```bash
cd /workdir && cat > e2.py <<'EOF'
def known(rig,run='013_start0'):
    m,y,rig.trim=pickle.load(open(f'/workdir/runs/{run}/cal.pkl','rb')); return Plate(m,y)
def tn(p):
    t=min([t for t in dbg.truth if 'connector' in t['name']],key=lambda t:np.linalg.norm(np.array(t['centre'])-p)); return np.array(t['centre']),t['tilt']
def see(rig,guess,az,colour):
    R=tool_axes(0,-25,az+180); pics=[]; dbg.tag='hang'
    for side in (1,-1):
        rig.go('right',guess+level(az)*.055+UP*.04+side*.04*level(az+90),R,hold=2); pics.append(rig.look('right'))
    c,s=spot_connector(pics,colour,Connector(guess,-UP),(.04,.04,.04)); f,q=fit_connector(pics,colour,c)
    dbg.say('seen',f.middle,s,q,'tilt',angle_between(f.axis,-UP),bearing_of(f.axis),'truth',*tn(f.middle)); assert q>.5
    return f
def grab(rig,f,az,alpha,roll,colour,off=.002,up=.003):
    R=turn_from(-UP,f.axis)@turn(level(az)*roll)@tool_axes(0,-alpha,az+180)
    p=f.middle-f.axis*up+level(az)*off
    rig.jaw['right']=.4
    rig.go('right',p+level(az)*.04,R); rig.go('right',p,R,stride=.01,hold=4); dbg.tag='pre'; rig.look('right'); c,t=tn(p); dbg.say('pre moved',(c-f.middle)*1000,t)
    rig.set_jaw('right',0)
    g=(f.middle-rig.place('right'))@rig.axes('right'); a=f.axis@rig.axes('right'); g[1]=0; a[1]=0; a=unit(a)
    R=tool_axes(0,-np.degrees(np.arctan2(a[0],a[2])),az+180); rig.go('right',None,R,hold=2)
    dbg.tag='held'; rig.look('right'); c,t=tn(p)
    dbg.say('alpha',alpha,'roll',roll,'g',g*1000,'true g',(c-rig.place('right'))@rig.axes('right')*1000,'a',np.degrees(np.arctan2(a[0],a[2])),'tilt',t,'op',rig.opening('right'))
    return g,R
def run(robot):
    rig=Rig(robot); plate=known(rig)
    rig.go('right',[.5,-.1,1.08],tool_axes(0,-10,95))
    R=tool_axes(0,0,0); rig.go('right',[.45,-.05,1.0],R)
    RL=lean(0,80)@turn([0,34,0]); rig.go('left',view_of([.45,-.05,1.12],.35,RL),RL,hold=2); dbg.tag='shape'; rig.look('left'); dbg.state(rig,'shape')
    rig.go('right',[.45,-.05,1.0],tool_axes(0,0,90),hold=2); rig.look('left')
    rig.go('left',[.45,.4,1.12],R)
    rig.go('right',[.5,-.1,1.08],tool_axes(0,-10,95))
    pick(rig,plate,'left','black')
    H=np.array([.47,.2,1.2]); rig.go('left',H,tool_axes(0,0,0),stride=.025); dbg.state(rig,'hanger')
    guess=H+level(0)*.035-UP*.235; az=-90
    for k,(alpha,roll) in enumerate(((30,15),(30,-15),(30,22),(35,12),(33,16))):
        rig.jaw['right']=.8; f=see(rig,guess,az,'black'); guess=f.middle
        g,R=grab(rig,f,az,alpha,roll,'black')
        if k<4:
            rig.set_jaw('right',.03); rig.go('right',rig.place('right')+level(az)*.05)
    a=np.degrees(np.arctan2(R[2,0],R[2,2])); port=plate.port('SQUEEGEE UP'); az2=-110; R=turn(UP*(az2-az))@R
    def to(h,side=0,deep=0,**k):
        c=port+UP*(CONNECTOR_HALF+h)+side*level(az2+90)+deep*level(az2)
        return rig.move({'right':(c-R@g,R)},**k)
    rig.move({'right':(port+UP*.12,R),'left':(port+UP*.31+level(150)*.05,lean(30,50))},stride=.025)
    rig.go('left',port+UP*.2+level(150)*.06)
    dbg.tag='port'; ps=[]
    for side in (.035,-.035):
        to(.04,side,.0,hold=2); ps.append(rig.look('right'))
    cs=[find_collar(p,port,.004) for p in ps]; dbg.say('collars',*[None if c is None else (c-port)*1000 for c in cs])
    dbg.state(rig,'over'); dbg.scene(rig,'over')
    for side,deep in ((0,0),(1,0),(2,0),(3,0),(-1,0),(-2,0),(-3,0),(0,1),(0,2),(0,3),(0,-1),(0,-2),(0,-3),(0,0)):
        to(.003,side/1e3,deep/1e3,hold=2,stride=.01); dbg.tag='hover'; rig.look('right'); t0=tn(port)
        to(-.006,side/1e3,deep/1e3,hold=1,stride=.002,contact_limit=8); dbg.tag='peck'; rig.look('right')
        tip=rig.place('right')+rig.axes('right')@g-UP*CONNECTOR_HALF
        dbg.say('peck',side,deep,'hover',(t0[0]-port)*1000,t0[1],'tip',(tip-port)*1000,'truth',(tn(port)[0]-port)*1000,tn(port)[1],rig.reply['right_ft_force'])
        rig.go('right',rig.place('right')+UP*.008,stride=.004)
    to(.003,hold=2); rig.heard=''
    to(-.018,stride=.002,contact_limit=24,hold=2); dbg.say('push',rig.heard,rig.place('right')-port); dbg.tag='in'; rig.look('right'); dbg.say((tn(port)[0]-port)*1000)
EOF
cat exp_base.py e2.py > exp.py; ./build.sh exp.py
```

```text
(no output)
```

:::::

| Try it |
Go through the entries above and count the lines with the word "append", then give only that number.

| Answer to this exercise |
2